John Maynard Keynes (5 June 1883 – 21 April 1946), a British economist known also as the father of modern theoretical economics, had made a great impact on contemporary economic as well as political theory. His ideas were tapped by governments for their fiscal policies. He is most well known on his interventionist policy when it comes to fiscal and monetary measures, specifically, to mitigate the undesirable effect of recessions, depressions, and even booms.
An article from Time magazine on the 100 Most Important People of the Century, contend that “[h]is radical idea that governments should spend money they don’t have may have saved capitalism” (Reich, no date).
As an economist, his first share of international fame was when he was selected as a delegate of the Paris Peace Conference of 1918–1919. It was during this conference that the victors of the World War 1 (specifically, Woodrow Wilson, Georges Clemenceau, and David Lloyd George) imposed war reparations on Germany. Keynes held his tongue during the conference but let out a roar as soon as he returned to England (Reich, no date).
He wrote a book entitled The Economic Consequences of Peace. He wrote that the Germans would not be able to pay the victors. He called Wilson a “blind, deaf Don Quixote”, Clemenceau a xenophobe with “one illusion — France, and one disillusion — mankind”, and Lloyd George a “goat-footed bard, this half-human visitor to our age from the hag-ridden magic and enchanted woods of Celtic antiquity. ” Keynes predicted that the reparations demanded by the victors would keep Germany impoverished and might ultimately threaten the neighboring countries if not all of Europe (Reich, no date).

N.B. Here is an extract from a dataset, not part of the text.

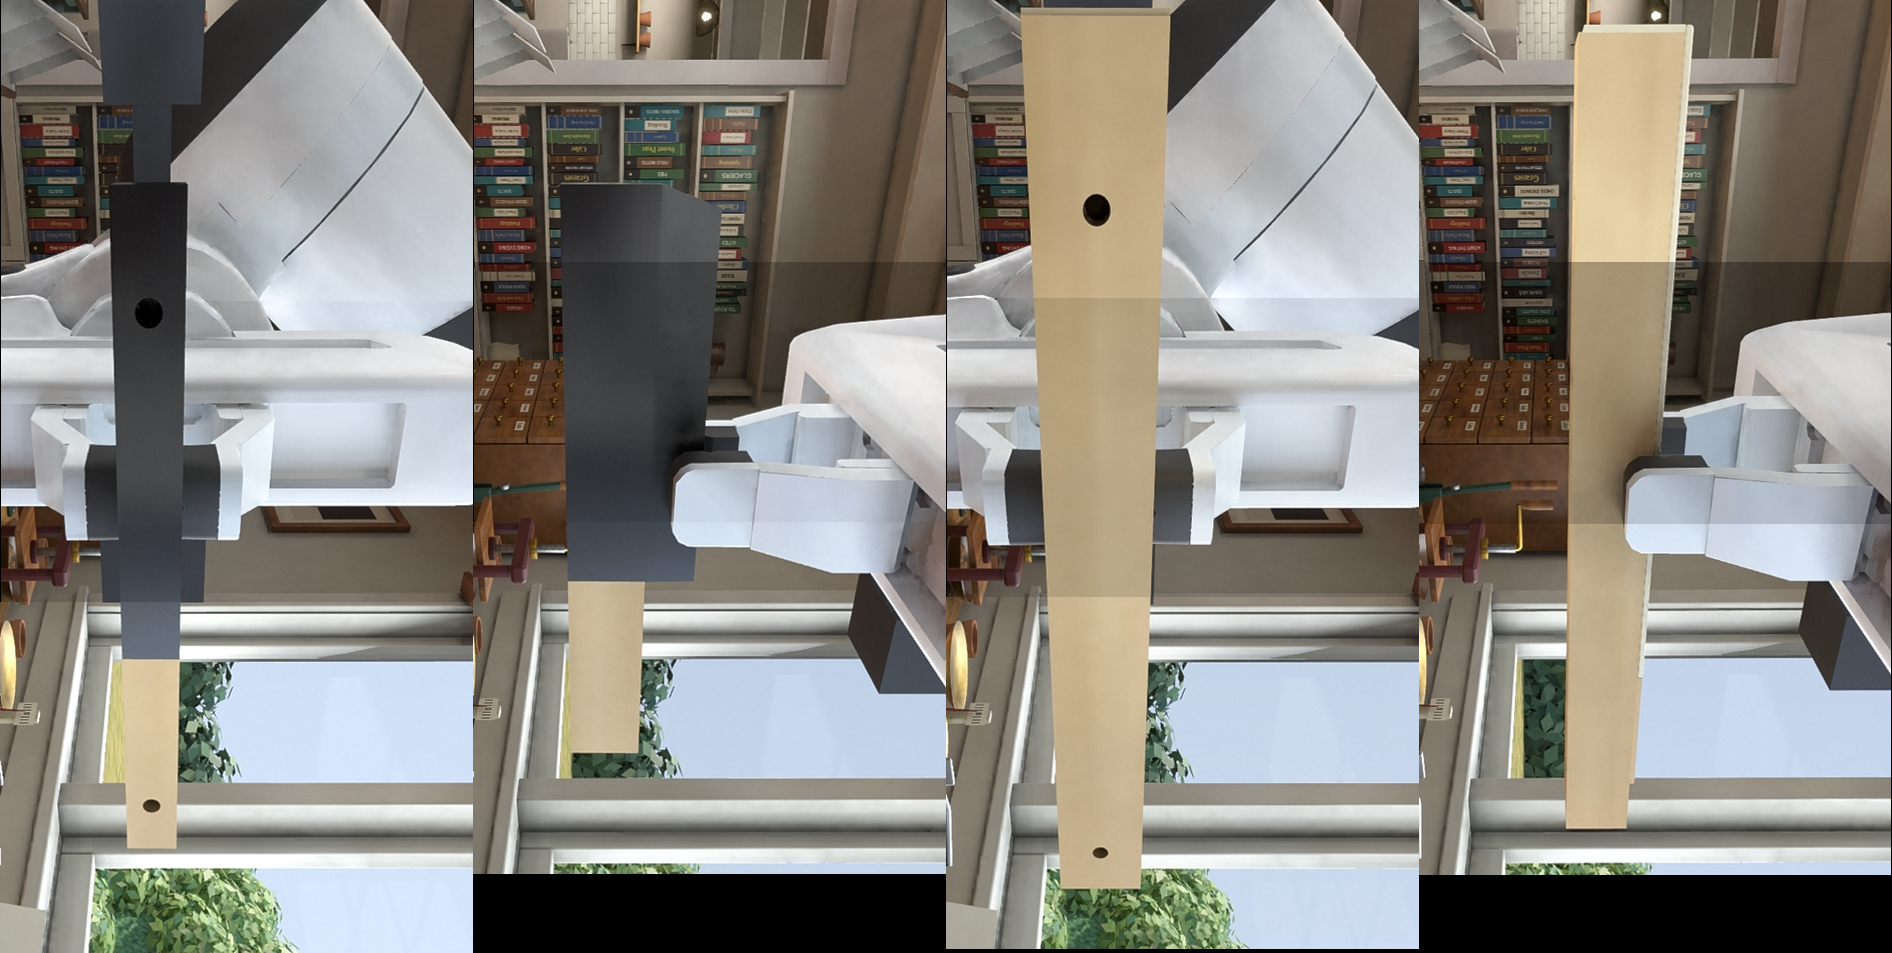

And we know that he is indeed right as if it was a prophecy. The book sold almost a hundred thousand copies on that period. But it was only later on after three decades that the real effect of his treatise was felt. After the end of World War II, both US and Britain (as victors of the war) remembered Keynes’ admonition. The best way to attain a lasting peace is by helping the vanquished start all over again – public investing to create trading partners and building solid democracies (like n the case of Germany, Italy, and Japan during that war; Reich, no date).
Keynes founded that branch of economics that is termed “macroeconomics” today. This is his greatest influence in the history of economics. This actually came from a book he wrote during the depths of the Great Depression. The book was called “The general theory of employment, interest and money” (published on 1936). The idea is pretty much easy to understand: Governments should not leave the market alone when, and especially, the economy is running slow (interventionist policy of the government).
It is during periods of dull economy or recession that markets are saturated and businesses either do not invest or reduce their investment. Such situation, according to Keynes, is a prologue for a very dangerous cycle: “less investment, fewer jobs, less consumption and even less reason for business to invest” (Keynes, in Wikipedia, The Free Encyclopedia). In 1942, John Maynard Keynes was raised to the House of Lords and was accord the title Baron Keynes of Tilton, County of Sussex.
Keynes played a crucial role in the negotiations that transpired in the creation of the Bretton Woods system (the system/conference that created the World Bank, International Monetary Fund, and the World Trade Organization, as we know it today). He was the head of the British Commission and the chairman of the World Bank Commission. He was the brainchild behind the management of currencies between and among countries. He advocated the creation of a world central bank, the International Clearing Union, that will be responsible for the common world currency unit (Reich, no date; Keynes, in Wikipedia, The Free Encyclopedia).